Sugar developer Proterro is in the process of commissioning a pilot plant in Florida, and has also already completed a preliminary design, layout and associated cost estimate for a demonstration-scale plant.

Proterro said it has developed a scalable biosynthetic process using carbon dioxide, sunlight and water to produce a fermentation-ready sucrose stream rather than a mixture of sugars allowing simple, low-cost downstream processes. The sucrose produced can be used as delivered, concentrated by water removal removal or purified to a grade depending on application.

Unlike typical algae cultivation, Proterro said its high sugar-producing cyanobacteria on a composite fabric substrate is enclosed in a modular photobioreactor, which optimizes the organisms’ access to light and surrounds them with carbon-dioxide feedstock. Water and nutrients are trickled into the photobioreactor creating a controlled cultivation environment.

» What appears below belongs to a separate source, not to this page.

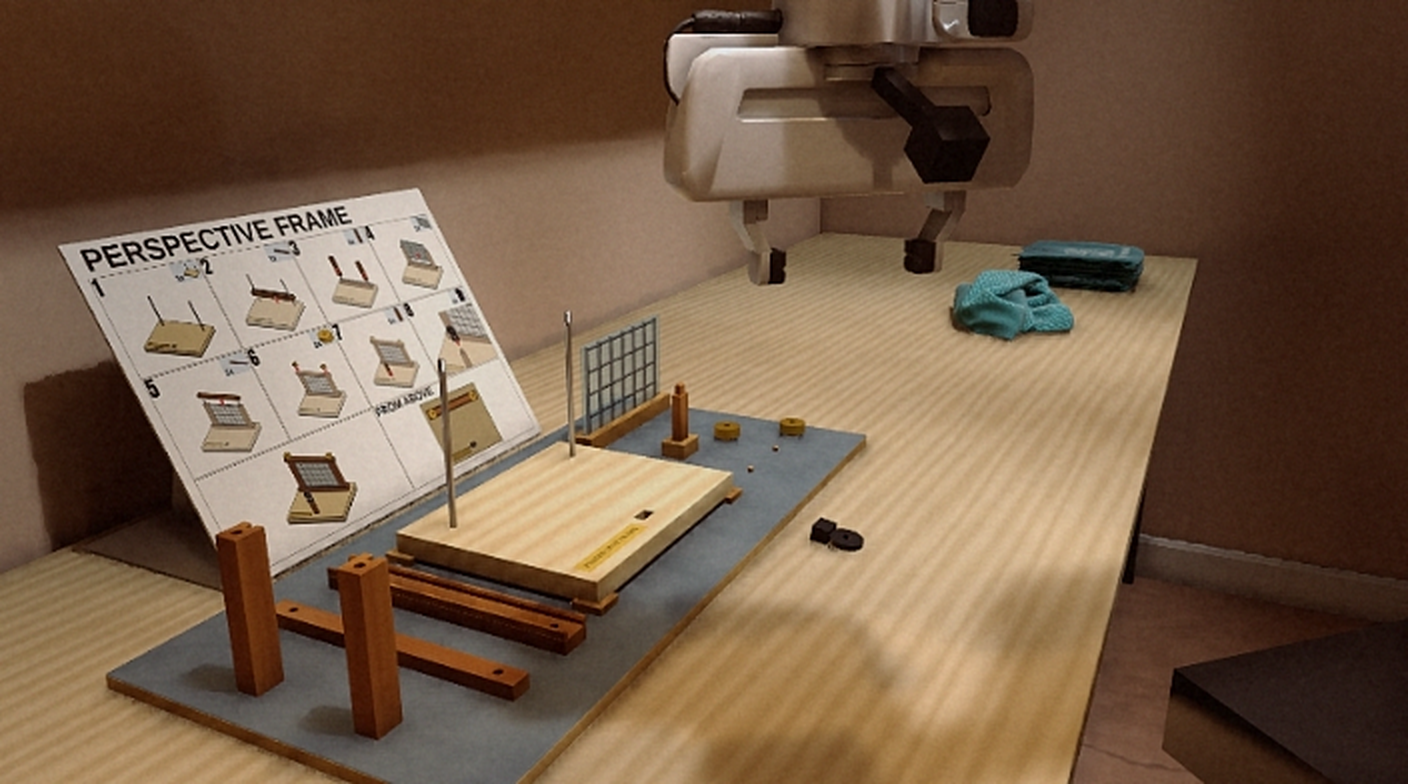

The transgenic photosynthetic microorganisms are engineered to produce disaccharides.  Photosynthetic microorganisms such as cyanobacteria can reportedly produce biomass at a much faster rate leading to much greater productivity. Direct production of disaccharides by microorganisms also avoids extensive energy-intensive pre-processing of using plant biomass to produce fermentable sugar.

This feedstock is definitely interesting as you only need sources of carbon dioxide to feed the microorganisms (as well as light and water of course). According to Proterro, the sugars they can produce can also be used as feedstock for yeast in fermentation production of chemicals or biofuel, or feedstock for algae (such as in the case of Solazyme’s processing).

The company aims to produce less than 10 cents/lb sucrose said it was able to lower the cost of its sugar production to around 5 cents/lb compared to 14c-15c/lb cellulosic sugars that are the goal of several developers. The company also reported no contamination affect on their sucrose productivity even when microbial contamination was deliberately introduced into their photobioreactors. This is because the cyanobacteria reportedly coexisted with other organisms and therefore sucrose productivity did not diminish.

Their process reportedly produces ready-to-ferment sucrose with yields currently 10 times 30 times more sucrose per acre than sugarcane.